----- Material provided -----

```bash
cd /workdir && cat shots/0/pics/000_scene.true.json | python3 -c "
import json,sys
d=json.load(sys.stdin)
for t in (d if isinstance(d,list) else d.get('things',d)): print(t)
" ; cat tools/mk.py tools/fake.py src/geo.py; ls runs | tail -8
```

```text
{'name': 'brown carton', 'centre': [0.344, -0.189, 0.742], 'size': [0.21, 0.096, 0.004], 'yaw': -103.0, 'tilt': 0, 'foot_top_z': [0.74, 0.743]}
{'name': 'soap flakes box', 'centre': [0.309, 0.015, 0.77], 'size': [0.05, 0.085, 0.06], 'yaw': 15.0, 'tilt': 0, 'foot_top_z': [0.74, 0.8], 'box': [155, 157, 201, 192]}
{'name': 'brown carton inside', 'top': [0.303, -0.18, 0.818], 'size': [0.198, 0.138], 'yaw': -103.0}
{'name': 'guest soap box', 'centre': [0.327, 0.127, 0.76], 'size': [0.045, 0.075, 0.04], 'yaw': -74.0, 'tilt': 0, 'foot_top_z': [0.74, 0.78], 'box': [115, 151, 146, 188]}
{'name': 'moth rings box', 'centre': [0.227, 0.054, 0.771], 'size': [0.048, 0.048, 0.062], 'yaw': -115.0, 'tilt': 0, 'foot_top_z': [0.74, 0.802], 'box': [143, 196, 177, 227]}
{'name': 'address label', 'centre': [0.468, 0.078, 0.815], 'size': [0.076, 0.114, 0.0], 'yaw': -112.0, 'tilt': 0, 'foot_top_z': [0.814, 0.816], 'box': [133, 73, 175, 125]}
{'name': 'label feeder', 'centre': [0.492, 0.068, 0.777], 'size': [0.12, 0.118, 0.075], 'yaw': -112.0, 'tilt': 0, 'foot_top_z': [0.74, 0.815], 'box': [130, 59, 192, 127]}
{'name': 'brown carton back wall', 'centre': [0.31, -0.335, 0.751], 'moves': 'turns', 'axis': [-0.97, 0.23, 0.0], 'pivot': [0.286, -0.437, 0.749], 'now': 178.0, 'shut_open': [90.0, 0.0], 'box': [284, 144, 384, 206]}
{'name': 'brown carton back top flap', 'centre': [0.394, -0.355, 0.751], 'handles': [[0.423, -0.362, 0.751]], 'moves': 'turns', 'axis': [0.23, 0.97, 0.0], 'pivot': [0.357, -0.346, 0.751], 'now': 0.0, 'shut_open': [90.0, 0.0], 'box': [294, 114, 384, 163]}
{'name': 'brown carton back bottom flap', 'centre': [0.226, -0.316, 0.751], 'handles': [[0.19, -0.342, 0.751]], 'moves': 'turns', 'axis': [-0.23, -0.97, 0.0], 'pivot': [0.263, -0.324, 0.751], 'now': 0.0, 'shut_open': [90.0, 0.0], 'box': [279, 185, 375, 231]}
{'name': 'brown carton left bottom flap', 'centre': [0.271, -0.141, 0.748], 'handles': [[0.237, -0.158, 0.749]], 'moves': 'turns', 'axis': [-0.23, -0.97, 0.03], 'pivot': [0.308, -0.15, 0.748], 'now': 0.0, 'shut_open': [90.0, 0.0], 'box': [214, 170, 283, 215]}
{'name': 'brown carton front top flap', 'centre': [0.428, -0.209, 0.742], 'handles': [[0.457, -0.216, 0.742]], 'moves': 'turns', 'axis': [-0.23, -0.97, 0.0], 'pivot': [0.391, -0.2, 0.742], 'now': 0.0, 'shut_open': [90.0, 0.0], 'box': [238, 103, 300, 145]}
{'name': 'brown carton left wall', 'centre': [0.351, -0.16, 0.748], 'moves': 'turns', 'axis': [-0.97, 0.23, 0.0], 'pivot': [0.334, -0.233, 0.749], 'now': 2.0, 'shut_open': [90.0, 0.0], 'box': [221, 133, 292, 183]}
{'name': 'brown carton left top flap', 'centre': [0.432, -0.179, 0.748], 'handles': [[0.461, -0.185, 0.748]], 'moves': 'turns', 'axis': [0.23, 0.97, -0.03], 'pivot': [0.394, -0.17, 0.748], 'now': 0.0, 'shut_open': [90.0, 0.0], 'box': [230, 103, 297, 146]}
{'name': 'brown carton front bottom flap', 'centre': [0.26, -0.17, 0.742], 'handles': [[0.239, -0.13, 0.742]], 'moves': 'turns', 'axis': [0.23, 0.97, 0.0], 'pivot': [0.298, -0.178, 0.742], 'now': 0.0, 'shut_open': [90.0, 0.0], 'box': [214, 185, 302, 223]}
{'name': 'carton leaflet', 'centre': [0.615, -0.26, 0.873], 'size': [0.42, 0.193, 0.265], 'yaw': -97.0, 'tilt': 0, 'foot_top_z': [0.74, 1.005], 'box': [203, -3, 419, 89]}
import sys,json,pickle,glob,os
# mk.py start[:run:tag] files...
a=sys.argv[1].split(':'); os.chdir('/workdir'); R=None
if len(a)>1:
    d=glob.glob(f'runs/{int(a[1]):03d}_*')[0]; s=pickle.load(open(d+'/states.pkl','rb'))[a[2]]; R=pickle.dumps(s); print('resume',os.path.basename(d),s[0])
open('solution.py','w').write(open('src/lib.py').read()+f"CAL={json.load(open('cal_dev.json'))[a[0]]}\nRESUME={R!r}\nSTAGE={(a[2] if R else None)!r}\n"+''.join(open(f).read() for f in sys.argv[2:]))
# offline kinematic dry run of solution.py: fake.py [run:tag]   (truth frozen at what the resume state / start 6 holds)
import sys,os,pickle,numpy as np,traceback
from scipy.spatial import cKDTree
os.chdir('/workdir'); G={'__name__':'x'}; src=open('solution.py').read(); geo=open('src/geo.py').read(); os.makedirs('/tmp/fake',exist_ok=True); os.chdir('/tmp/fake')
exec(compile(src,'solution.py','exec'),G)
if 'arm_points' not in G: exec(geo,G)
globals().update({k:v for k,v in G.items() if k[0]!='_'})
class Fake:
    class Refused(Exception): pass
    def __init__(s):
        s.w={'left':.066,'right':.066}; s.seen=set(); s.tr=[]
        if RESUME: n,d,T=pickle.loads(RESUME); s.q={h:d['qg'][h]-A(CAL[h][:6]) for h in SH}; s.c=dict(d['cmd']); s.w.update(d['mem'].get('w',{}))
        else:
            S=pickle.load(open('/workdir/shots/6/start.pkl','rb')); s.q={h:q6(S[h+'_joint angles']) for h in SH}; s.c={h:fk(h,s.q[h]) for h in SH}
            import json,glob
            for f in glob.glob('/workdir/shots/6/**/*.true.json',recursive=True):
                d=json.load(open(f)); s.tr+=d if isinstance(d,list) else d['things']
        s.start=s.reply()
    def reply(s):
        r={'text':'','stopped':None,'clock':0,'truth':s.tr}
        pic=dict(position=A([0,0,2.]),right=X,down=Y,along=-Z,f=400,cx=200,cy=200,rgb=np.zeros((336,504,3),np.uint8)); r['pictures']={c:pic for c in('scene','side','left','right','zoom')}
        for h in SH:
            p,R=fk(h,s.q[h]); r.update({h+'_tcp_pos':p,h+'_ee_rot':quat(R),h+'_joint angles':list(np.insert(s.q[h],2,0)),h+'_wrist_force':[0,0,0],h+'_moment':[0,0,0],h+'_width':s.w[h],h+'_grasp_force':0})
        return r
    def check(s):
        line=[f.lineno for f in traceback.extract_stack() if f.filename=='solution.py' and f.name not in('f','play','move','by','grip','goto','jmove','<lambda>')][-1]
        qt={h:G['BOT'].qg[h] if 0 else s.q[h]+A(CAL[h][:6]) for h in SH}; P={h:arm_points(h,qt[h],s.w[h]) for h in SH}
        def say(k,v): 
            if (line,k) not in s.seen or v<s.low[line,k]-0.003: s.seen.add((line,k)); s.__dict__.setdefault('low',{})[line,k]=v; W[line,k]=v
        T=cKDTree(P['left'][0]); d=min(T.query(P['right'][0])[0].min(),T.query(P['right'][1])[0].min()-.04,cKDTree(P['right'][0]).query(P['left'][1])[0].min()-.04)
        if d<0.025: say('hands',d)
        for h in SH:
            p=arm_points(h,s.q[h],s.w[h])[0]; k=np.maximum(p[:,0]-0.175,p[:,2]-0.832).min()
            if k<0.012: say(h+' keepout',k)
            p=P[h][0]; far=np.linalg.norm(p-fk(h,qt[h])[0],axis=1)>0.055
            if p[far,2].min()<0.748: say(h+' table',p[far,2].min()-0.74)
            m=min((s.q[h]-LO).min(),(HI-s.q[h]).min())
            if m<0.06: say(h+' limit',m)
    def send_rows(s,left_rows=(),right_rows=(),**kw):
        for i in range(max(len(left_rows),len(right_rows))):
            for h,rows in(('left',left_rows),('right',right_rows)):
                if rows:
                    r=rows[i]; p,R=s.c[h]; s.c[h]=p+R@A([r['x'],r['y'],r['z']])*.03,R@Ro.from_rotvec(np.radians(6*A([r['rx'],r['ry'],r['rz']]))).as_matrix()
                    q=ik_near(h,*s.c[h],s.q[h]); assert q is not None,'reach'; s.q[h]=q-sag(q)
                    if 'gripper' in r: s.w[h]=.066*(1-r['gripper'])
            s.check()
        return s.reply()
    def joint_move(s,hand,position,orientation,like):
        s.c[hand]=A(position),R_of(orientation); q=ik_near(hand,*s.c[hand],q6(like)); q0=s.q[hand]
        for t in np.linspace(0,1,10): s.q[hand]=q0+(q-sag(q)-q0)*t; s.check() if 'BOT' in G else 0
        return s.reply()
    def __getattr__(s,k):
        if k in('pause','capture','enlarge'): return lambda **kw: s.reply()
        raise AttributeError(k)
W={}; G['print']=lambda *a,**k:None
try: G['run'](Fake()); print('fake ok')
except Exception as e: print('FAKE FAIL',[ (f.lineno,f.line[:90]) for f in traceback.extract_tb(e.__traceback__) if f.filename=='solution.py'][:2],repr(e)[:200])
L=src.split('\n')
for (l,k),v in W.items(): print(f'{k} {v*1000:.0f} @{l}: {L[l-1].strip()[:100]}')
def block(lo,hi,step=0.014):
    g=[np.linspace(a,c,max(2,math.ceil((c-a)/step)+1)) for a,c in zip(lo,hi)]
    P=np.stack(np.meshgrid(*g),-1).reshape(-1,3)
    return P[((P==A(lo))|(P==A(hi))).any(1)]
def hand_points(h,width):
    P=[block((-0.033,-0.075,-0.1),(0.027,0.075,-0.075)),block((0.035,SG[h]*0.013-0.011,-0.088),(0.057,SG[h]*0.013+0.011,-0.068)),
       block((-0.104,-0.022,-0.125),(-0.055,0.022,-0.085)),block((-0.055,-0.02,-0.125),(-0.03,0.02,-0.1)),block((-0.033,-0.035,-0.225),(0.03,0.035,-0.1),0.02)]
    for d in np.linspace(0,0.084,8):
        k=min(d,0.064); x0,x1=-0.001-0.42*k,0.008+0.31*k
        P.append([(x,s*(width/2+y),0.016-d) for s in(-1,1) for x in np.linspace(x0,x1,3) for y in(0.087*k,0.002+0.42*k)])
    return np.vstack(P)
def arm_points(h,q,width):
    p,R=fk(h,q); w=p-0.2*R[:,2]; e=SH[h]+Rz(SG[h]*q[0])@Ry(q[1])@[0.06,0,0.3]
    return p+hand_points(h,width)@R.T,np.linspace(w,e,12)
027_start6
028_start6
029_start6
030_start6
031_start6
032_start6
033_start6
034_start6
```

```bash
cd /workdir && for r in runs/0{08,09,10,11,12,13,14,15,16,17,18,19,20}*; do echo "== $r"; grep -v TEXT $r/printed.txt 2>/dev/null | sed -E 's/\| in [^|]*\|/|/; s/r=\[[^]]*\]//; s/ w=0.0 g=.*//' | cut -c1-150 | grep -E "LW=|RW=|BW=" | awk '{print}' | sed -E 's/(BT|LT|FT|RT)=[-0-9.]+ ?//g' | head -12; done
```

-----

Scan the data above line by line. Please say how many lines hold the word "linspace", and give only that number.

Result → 5